あれよあれよと連れられ、平古場は医務室にいた。先程の騒動を聞きつけ、この場には当事者たちだけでなく跡部と手塚も同席していた。
「さ、さんきゅ」
「私の所為だからこのくらいはどうってことない」
「ちゃうで!わいのせいや!ね、ねえちゃんもにいちゃんもほんまごめん!」
どうやら走り回ってた遠山が丁度階段を下りようとしていた梨胡の背中にぶつかり、その反動で梨胡は足を滑らせたらしい。元気すぎるのも困ったものだと平古場は苦笑した。
「金ちゃんが堪忍な。大事なくてほんま良かったわ」
白石の安堵した顔に、平古場は先程敵視していたことに申し訳なさを感じた。悪い奴ではないことくらい分かっていた筈なのに、梨胡が絡むとどうも冷静でいられなくなる。落ち着け落ち着けと平古場は深呼吸をした。
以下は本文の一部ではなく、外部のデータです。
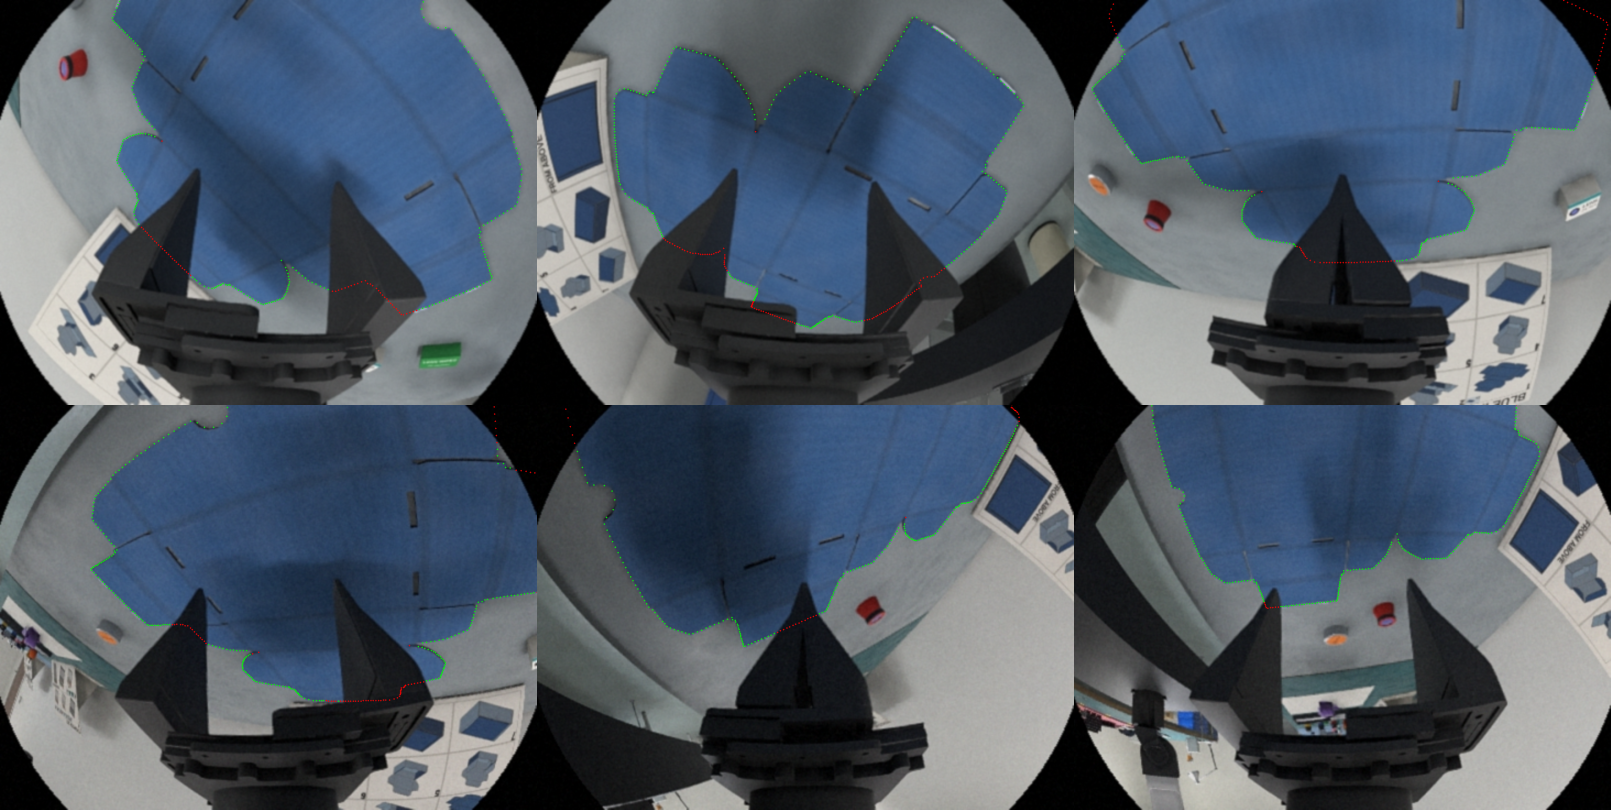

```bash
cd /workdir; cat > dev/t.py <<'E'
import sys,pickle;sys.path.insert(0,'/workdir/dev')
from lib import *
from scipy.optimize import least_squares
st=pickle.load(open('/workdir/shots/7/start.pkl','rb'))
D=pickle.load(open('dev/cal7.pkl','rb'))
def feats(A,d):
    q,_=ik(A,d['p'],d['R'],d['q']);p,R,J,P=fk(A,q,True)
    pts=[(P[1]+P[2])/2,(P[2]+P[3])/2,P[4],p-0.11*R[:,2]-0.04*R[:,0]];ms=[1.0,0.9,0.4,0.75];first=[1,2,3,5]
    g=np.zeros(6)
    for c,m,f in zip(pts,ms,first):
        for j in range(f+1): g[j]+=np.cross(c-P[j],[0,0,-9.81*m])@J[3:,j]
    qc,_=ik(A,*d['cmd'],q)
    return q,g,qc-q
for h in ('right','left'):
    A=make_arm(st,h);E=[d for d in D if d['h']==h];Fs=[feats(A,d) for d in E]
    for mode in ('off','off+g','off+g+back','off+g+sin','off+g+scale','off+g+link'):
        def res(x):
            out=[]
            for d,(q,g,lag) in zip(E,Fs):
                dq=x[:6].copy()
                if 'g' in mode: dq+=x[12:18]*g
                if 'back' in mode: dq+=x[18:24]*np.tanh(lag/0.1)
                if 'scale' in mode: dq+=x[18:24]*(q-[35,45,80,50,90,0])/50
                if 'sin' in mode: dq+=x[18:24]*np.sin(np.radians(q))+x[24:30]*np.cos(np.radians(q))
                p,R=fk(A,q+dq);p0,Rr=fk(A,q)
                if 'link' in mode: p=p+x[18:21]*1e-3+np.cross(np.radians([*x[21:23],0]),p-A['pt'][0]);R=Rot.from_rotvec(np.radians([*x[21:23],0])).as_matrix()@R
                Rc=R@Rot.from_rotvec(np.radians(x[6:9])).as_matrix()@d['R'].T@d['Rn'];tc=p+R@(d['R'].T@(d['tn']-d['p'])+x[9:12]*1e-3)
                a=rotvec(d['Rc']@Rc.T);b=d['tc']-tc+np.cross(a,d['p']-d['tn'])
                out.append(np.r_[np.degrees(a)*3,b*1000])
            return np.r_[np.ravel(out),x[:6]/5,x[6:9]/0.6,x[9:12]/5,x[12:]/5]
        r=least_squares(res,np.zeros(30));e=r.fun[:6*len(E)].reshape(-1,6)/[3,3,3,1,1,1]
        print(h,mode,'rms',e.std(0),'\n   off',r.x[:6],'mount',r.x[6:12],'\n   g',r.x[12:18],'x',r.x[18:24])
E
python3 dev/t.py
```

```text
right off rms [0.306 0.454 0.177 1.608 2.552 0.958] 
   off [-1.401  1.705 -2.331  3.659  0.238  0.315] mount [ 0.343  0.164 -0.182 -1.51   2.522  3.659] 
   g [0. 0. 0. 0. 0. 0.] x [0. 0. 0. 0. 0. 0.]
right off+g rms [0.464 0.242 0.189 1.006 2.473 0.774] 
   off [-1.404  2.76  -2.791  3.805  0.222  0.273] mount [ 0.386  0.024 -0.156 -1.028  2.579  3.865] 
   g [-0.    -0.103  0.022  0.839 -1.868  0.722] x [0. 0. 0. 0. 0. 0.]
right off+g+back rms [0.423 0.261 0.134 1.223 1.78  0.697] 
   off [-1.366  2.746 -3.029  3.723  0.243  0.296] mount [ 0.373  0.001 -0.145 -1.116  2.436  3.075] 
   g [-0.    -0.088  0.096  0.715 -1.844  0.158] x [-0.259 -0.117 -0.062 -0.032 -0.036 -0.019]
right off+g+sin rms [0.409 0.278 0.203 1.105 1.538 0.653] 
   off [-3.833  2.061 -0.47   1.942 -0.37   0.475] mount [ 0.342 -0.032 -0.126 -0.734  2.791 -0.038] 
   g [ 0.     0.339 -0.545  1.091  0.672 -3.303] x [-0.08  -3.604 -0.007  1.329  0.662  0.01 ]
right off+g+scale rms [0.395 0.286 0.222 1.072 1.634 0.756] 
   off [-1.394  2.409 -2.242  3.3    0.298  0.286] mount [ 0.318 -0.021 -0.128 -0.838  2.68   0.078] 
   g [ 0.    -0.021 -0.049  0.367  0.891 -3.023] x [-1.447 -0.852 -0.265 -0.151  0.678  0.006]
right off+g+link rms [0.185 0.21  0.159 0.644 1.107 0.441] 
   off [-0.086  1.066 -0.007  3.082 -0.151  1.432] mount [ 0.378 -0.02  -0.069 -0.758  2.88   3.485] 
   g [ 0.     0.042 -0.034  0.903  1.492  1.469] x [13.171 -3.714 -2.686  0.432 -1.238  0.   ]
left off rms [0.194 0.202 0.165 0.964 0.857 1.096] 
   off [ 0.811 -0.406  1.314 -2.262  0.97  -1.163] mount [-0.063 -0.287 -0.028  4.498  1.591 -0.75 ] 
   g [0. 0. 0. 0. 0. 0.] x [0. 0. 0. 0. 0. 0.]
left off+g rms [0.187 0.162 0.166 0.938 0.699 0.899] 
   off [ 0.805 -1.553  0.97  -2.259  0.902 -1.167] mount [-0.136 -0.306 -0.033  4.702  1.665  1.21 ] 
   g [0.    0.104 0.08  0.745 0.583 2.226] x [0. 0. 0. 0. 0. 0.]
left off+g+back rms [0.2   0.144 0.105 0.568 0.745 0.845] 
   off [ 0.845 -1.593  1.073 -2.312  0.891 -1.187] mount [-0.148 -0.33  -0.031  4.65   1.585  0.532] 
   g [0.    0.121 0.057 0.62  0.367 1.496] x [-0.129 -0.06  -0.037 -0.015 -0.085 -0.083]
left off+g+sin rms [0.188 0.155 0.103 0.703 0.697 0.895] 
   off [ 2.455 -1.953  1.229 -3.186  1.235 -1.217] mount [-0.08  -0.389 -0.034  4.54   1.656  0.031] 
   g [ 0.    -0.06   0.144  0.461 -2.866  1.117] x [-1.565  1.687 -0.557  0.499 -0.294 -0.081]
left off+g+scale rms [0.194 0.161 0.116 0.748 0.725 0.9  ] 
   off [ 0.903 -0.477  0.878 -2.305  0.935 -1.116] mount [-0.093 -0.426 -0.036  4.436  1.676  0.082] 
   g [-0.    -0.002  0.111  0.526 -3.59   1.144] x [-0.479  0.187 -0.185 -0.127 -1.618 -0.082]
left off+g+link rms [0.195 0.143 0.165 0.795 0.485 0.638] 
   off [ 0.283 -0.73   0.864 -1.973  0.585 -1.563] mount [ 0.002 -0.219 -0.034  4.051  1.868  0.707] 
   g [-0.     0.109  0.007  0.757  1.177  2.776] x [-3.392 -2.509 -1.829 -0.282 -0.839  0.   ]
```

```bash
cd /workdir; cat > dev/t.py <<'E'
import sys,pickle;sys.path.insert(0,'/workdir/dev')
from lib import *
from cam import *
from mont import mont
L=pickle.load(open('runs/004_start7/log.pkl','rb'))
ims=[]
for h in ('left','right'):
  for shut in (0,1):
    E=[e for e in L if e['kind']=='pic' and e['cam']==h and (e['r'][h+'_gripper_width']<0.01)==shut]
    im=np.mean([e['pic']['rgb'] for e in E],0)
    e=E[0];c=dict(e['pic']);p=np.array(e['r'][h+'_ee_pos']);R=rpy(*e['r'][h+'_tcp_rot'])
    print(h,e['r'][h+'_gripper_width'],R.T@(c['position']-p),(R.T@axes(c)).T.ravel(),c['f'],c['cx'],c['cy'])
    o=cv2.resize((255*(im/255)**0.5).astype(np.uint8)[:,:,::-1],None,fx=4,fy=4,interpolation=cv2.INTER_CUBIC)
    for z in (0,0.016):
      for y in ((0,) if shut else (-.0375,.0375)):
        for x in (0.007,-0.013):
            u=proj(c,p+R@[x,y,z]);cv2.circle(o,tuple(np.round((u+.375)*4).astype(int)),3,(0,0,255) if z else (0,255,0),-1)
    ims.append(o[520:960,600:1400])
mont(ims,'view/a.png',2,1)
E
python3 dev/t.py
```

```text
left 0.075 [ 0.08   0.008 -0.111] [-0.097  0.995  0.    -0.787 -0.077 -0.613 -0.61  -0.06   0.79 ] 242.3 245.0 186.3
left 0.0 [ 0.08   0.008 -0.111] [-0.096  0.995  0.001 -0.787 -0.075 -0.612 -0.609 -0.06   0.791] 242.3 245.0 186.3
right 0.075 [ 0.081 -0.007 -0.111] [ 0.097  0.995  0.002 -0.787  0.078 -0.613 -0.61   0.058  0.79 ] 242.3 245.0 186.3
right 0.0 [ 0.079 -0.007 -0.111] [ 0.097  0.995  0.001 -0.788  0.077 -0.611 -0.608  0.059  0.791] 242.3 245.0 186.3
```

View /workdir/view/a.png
ふと梨胡に目をやる。形の良い眉がきゅっと寄っていた。
「?…やーは、大丈夫か?」
「…大したことは、」
「越前、左足を見せろ」
がっしりと梨胡の腕を掴んで離さない跡部。いきなりのことに梨胡も皆も驚いた。
彼は無理やり梨胡をベッドに座らせるとジャージをめくりあげる。梨胡の細くて白い足に平古場はくらりときた。だが跡部はそうではないらしく、何を思ったのか彼女の膝を押した。
「うっ……!」
「ったく、何が“大したことは”だ。ひどい打撲じゃねえか、アーン?」
内出血を起こしているのだろうか、みるみる内に赤くなってゆく膝。彼女の肌の白さと対照的な赤さに痛々しさを感じる。跡部は手際良くその赤い膝にアイシングを施す。冷たさが沁みたのか、梨胡の肩が小さく跳ねた。すると治療を暫く見ていた手塚が口を開く。
「梨胡、今日の残りのマネ業はしなくていい」
「! でも…」
「幸い屋内での練習だし、俺たちだけでもなんとかできるだろう」
「そうだな。壇だっているし、まあなんとかなるだろう。お前は怪我を治すことに集中すればいい」
跡部にも言われ、渋々頷く梨胡。
「わっわいが今日、ねえちゃんの分のマネ業する!」
「金ちゃん!?」
「ねえちゃんがこないなってもうたんはわいのせいやし、これくらいするわ!」
遠山の予想外の提案に誰もが驚いた。それに彼にマネ業ができるか心配だった。彼とはあまり親しくない平古場でさえ、それは無理なんじゃないのかと思ったくらいだ。
「………どうしたい、梨胡」
ここで手塚は梨胡に意見を求めた。
「ねえちゃん!わいにやらせて!!」
「………じゃあ私も手伝う」
「何でや!それやったら意味ないやん!ねえちゃんは休んどったらええねん!な?な?ええやろ!」
「………越前さん、俺からも頼むわ。金ちゃんのことは俺もフォローするから、ここは一丁任せてくれへんやろか」
まさかの白石の頼みに梨胡は暫し考えてから眉を下げて了承した。
「おおきにねえちゃん!ほんならわい、早速やるわ!」
「こら金ちゃん待ちィ!ありがとうな越前さん!」
慌ただしく医務室から出ていった二人。少し心配なのか梨胡は不安げに閉まったドアを見つめていた。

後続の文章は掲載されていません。